Iran Feature: The Week in Civil Society --- From #SaveMaleki to the "Shoot the Apostate" Video Games (Arseh Sevom)

Hossein Ronaghi MalekiArseh Sevom, the NGO promoting civil society in Iran, posts its latest review of events inside the country:

In a week dominated by reports of cyber-warfare waged against Iran, families of prisoners of conscience managed to celebrate the birthdays of loved ones stuck behind bars. Rapper Shahin Najafi remains in the spotlight, as he becomes the target of virtual assassination in on-line games. A Twitter campaign highlights the plight of detained blogger Hossein Ronaghi Maleki. Seventeen NGOs call on the Islamic Republic to recognise and uphold academic freedom, and the sisters Mahsa and Marjan Vahdat provide a twinkling of hope.

#SaveMaleki

Concerns over the health of Hossein Ronaghi Maleki, a blogger and human rights activist imprisoned in Tehran, were expressed in a Tweet storm, as #SaveMaleki became a trending topic on Twitter.

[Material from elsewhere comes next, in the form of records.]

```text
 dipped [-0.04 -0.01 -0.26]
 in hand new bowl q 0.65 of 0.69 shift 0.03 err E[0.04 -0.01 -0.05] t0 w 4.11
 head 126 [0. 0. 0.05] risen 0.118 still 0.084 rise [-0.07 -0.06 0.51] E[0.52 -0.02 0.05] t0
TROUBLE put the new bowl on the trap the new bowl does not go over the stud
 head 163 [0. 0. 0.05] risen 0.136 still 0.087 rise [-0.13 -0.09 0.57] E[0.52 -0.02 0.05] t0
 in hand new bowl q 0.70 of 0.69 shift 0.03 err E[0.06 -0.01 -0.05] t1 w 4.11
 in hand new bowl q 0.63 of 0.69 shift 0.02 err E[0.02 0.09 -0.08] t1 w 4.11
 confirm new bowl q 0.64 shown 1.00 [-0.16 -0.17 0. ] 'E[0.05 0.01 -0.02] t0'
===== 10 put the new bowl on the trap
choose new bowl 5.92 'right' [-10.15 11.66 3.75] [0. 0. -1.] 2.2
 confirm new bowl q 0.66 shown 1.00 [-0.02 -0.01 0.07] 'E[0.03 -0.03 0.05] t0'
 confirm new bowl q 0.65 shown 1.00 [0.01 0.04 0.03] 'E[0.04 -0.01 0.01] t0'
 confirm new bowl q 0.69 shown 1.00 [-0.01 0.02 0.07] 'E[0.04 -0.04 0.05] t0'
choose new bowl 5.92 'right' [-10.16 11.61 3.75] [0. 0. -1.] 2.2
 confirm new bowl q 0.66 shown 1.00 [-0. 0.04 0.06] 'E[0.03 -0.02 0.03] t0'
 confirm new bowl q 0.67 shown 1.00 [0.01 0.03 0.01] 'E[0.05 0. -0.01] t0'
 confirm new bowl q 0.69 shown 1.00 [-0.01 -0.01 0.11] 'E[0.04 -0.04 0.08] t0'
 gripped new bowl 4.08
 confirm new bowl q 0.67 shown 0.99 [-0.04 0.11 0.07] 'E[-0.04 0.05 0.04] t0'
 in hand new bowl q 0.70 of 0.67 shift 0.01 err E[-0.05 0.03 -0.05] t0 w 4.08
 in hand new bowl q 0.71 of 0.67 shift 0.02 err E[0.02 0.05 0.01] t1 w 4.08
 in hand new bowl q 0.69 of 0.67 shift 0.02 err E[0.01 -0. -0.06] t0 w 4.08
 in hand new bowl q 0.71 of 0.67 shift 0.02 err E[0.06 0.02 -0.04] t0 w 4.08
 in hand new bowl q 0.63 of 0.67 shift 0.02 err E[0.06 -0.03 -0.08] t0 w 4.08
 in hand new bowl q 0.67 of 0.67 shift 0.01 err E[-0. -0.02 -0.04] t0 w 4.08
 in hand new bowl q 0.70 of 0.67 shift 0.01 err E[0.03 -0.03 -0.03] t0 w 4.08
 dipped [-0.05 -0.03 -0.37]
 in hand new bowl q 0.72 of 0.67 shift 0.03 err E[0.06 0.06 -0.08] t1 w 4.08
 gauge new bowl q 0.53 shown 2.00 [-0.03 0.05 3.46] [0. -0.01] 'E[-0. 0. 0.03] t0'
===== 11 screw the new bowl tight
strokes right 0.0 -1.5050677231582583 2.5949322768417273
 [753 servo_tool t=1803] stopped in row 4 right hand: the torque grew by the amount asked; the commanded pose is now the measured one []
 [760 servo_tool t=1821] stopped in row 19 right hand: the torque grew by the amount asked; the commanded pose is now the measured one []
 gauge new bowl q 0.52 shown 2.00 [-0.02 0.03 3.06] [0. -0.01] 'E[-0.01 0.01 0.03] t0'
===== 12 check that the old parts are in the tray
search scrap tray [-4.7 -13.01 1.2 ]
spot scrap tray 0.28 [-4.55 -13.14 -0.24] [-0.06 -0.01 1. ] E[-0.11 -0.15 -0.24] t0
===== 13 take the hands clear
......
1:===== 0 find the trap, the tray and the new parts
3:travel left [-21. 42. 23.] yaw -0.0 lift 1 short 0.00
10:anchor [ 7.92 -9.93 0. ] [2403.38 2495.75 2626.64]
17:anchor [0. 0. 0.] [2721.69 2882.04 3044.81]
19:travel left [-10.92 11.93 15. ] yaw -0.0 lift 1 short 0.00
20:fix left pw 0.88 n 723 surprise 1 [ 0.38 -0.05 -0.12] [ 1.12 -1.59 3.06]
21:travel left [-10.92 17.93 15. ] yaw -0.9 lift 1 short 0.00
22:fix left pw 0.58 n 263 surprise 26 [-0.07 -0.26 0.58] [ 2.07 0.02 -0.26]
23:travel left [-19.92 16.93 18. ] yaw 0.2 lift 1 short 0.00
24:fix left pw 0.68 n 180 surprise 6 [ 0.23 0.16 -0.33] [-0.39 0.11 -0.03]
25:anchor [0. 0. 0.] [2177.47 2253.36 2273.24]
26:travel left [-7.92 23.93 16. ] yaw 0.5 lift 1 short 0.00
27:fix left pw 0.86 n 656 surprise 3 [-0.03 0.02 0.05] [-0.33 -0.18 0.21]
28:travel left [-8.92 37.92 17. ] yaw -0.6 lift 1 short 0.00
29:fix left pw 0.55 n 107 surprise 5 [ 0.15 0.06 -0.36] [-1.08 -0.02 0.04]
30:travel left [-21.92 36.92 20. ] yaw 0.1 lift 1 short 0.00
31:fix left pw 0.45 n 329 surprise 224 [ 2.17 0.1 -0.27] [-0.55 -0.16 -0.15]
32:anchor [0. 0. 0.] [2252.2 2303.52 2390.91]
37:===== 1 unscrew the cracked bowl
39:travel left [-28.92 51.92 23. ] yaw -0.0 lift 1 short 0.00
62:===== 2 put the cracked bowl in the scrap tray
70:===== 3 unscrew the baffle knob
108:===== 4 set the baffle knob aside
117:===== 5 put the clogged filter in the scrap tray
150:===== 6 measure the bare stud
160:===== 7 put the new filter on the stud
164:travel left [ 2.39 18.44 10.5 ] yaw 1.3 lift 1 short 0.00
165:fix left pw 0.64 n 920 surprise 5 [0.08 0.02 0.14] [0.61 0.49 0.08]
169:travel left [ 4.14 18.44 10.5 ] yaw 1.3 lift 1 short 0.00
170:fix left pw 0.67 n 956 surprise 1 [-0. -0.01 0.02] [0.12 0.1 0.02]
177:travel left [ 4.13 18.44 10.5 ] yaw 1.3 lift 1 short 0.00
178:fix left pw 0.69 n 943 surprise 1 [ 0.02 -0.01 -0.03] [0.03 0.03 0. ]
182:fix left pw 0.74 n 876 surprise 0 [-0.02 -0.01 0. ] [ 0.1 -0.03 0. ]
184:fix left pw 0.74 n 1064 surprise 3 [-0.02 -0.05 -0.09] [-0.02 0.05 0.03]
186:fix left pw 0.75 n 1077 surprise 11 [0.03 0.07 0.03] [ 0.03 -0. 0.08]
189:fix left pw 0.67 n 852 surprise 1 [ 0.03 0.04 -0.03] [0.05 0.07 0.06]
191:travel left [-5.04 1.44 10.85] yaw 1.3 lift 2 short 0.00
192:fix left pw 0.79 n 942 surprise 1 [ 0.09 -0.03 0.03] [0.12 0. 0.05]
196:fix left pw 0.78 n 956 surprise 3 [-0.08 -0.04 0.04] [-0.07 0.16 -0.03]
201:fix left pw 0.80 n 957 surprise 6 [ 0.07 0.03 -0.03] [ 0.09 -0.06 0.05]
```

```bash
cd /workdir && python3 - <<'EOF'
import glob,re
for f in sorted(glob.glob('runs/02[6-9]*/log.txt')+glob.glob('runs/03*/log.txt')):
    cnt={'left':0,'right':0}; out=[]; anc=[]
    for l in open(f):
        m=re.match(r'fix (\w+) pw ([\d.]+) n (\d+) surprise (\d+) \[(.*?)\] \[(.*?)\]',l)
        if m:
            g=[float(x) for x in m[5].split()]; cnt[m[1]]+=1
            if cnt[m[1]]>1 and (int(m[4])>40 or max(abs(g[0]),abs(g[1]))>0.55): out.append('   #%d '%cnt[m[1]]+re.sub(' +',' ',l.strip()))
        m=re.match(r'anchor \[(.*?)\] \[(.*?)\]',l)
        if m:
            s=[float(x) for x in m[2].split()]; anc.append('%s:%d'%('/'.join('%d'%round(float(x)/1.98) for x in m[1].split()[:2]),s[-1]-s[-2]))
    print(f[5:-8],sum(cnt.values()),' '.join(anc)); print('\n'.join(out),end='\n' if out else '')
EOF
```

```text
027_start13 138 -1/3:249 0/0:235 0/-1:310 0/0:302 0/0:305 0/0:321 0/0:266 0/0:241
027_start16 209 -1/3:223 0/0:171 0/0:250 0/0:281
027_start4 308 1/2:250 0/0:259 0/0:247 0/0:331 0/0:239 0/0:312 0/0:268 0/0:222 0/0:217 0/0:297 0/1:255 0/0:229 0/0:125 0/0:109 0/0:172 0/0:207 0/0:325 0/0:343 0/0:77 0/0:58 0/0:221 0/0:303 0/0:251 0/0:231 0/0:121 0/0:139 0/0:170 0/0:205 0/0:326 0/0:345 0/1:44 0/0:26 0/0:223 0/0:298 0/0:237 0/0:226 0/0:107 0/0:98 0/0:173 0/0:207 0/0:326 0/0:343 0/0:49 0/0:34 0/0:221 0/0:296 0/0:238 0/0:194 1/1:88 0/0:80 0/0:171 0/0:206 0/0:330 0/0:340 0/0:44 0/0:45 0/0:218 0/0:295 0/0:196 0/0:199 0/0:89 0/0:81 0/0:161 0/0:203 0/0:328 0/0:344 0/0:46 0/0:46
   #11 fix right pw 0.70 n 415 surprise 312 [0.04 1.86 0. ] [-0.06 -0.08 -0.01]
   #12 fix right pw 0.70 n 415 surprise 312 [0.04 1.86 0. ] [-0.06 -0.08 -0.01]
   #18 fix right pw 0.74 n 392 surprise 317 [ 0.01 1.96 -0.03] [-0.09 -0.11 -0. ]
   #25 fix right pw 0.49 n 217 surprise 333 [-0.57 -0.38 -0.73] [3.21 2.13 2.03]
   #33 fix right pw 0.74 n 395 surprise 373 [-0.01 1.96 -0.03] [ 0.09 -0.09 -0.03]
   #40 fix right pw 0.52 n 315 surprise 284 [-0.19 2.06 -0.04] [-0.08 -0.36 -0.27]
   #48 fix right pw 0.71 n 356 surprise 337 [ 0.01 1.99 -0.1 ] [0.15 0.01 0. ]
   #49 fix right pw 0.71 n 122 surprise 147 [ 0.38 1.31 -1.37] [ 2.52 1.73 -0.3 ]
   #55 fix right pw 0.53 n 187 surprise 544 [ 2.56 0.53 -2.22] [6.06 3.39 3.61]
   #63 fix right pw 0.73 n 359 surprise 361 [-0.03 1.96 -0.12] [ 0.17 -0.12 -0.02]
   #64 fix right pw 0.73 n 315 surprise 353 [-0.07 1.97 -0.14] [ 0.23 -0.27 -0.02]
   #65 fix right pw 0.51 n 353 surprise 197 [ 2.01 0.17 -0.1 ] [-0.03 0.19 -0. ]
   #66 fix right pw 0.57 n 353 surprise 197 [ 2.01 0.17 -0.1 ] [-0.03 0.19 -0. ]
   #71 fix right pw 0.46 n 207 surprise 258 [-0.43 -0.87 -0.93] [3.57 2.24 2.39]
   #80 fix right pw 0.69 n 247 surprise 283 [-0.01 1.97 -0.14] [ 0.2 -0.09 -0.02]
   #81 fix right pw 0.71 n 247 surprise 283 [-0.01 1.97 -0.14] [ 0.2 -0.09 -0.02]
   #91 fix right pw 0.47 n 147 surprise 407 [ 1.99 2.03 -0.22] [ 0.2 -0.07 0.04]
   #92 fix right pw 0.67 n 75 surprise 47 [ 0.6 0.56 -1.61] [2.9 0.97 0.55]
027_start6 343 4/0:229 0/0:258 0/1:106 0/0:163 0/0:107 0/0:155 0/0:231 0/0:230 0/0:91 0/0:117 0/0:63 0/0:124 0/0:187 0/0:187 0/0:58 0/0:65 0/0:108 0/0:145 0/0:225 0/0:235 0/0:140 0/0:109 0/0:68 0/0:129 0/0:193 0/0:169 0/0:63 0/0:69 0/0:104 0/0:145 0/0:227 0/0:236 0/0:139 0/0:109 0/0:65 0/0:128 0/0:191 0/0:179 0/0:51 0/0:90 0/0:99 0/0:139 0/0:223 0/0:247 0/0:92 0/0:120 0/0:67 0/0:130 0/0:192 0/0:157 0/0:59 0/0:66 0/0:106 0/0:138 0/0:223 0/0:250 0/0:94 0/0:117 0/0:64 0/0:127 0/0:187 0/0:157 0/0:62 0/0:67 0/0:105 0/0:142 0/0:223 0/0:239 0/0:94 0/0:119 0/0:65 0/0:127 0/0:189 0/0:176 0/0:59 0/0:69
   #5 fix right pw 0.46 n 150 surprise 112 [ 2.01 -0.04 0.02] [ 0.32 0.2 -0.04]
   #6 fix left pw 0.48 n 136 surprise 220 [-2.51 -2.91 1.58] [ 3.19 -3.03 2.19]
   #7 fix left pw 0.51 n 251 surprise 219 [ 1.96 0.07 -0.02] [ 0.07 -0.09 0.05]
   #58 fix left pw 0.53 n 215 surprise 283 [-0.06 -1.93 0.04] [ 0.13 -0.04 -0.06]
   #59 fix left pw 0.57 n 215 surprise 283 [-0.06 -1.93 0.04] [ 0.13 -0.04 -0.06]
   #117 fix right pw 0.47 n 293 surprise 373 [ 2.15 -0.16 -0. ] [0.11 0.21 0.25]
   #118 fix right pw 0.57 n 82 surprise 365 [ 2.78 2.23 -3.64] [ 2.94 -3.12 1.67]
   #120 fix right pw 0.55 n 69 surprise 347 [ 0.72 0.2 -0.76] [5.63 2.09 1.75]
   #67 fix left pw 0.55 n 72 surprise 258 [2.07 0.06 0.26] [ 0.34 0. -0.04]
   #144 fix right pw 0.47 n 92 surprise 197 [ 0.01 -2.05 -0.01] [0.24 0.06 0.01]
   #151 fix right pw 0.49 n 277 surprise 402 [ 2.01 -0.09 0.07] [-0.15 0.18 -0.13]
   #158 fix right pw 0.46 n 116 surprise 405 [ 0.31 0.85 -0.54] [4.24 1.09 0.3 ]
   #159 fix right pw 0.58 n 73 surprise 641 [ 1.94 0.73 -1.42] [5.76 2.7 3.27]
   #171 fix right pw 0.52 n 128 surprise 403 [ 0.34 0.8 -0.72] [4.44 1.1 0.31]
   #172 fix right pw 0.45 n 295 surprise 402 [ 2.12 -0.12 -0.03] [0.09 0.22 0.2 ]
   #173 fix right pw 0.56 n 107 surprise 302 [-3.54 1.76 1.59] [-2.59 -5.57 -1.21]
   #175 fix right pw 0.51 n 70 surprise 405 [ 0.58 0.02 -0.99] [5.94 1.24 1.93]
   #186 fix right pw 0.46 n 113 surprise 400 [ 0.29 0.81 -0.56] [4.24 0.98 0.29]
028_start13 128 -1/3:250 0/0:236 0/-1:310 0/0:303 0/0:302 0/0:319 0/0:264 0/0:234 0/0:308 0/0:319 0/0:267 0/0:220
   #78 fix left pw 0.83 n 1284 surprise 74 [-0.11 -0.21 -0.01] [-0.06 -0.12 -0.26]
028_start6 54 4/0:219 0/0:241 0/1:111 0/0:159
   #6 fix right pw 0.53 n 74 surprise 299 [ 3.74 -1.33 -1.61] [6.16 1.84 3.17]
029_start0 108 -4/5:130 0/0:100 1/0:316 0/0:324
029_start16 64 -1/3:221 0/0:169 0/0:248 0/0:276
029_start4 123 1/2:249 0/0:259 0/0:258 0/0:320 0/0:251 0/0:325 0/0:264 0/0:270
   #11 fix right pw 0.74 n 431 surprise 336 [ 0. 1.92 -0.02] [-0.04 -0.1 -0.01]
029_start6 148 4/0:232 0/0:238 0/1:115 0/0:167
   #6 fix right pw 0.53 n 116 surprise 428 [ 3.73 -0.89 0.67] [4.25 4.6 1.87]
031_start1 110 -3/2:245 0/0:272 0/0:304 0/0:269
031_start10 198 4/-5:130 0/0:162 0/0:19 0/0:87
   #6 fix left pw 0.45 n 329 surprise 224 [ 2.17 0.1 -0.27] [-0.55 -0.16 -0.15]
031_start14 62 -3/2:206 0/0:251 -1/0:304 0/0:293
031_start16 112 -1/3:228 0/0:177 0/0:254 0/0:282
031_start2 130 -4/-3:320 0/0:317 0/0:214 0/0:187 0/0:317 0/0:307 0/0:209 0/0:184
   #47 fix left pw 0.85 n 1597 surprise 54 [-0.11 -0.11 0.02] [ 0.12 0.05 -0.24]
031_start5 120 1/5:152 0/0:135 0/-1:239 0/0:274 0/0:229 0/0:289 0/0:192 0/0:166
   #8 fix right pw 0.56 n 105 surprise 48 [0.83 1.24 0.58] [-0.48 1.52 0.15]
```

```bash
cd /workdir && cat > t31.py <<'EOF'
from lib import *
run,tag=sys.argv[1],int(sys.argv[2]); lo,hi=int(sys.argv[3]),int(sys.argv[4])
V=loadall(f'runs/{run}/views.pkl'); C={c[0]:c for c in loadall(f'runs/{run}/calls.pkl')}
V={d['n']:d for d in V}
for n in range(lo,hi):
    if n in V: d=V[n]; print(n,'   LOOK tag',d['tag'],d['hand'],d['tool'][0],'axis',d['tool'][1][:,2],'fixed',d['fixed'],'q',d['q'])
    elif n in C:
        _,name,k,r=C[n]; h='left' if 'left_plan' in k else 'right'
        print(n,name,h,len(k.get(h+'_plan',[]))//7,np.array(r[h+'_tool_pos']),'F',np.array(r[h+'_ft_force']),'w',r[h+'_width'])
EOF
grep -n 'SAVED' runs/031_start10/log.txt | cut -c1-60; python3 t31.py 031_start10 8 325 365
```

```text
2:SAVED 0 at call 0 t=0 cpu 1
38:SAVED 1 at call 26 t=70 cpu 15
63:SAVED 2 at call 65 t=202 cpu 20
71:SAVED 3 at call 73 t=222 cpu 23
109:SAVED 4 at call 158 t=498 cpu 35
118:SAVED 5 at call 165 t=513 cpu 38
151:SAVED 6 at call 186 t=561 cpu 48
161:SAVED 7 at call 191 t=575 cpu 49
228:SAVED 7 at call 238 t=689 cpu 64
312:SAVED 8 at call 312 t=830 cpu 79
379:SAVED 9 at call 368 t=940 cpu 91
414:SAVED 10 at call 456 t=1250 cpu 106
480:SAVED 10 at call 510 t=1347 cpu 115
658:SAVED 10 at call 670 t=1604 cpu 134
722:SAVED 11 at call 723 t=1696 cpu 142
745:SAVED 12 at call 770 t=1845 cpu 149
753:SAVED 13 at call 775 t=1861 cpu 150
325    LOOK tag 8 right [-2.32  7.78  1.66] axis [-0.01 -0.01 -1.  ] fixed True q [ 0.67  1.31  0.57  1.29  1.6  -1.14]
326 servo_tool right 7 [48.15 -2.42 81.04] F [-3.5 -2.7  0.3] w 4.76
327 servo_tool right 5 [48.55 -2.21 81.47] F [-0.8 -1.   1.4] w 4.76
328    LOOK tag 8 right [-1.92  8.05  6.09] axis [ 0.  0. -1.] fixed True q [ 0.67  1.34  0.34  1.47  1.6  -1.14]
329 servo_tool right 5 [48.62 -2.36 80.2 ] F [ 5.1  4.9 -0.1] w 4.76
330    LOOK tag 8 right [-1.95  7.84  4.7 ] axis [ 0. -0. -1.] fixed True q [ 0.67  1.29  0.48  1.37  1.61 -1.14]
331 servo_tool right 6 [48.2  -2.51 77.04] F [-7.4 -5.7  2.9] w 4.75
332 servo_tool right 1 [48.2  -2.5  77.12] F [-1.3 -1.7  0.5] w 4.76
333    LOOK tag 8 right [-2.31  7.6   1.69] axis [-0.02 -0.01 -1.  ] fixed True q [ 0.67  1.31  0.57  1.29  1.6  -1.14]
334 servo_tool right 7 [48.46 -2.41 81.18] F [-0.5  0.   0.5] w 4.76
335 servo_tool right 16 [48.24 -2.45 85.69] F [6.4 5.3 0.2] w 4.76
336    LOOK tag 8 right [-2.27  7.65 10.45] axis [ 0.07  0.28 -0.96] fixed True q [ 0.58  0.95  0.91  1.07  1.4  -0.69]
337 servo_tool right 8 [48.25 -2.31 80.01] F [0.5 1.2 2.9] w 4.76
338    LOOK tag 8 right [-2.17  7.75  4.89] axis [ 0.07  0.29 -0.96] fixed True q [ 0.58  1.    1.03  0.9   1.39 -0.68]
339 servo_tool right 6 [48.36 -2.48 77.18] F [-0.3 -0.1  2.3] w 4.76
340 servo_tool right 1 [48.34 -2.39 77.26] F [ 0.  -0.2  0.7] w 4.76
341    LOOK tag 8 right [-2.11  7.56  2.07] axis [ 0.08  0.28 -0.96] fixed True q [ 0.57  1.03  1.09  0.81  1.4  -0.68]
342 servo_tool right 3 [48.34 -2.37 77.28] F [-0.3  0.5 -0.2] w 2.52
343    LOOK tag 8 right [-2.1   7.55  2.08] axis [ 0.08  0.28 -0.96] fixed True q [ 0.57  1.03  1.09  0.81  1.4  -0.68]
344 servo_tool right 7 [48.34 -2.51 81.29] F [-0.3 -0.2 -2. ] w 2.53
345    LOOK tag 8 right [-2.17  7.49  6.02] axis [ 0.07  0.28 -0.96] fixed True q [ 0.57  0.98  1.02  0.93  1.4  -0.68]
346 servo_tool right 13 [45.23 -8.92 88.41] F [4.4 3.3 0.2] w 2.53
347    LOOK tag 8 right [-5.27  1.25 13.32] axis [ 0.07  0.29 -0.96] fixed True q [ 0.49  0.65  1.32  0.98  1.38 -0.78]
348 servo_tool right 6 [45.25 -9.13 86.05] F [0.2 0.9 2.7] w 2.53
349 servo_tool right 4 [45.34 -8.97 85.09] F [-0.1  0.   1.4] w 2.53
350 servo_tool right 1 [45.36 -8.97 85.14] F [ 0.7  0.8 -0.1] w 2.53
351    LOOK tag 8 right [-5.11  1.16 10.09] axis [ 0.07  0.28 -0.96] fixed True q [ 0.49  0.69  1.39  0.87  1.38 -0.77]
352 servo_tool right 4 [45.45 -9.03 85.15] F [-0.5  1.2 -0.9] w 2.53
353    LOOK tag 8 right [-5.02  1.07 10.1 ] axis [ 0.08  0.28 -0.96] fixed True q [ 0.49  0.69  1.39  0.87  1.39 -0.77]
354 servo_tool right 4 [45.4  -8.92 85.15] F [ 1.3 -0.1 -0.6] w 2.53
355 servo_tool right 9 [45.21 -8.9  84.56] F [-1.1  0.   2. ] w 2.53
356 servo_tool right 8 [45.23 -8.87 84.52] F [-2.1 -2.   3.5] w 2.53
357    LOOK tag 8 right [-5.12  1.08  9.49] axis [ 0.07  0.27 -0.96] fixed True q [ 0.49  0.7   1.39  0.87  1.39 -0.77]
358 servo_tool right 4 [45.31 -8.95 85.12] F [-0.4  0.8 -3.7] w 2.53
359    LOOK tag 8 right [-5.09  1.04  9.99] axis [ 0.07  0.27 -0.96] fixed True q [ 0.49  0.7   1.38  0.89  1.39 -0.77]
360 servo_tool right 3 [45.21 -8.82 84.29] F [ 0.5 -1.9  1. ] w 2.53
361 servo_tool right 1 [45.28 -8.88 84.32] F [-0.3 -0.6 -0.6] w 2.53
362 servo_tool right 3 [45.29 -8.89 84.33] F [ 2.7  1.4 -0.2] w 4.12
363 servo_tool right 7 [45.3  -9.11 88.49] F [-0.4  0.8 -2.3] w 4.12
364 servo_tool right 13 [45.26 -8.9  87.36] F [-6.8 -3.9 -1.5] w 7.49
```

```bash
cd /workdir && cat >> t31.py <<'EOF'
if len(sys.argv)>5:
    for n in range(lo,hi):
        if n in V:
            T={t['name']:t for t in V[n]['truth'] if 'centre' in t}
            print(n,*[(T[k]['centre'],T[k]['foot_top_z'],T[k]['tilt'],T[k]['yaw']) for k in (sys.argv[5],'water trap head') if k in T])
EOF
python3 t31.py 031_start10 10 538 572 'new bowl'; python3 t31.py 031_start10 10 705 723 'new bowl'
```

Maleki suffers from kidney failure and has been denied proper care in prison. Amnesty International has asking people to write to Iranian officials to call for his release:

His father, Ahmad Ronaghi Maleki, has said that the government Medical Examiner and the physicians have ordered special post-operation medical care for Hossein Ronaghi Maleki, including medical leave – provided for under the Prison Regulations – though the prison authorities have not approved this request. His parents have told journalists that their son has told them he is under pressure to "confess” in order for his request for medical leave to be approved.

On the basis of the evidence available to Amnesty International, Hossein Ronaghi Maleki appears to be a prisoner of conscience, held solely on account of his peaceful exercise of his right to freedom of expression and the organization is calling for his immediate and unconditional release.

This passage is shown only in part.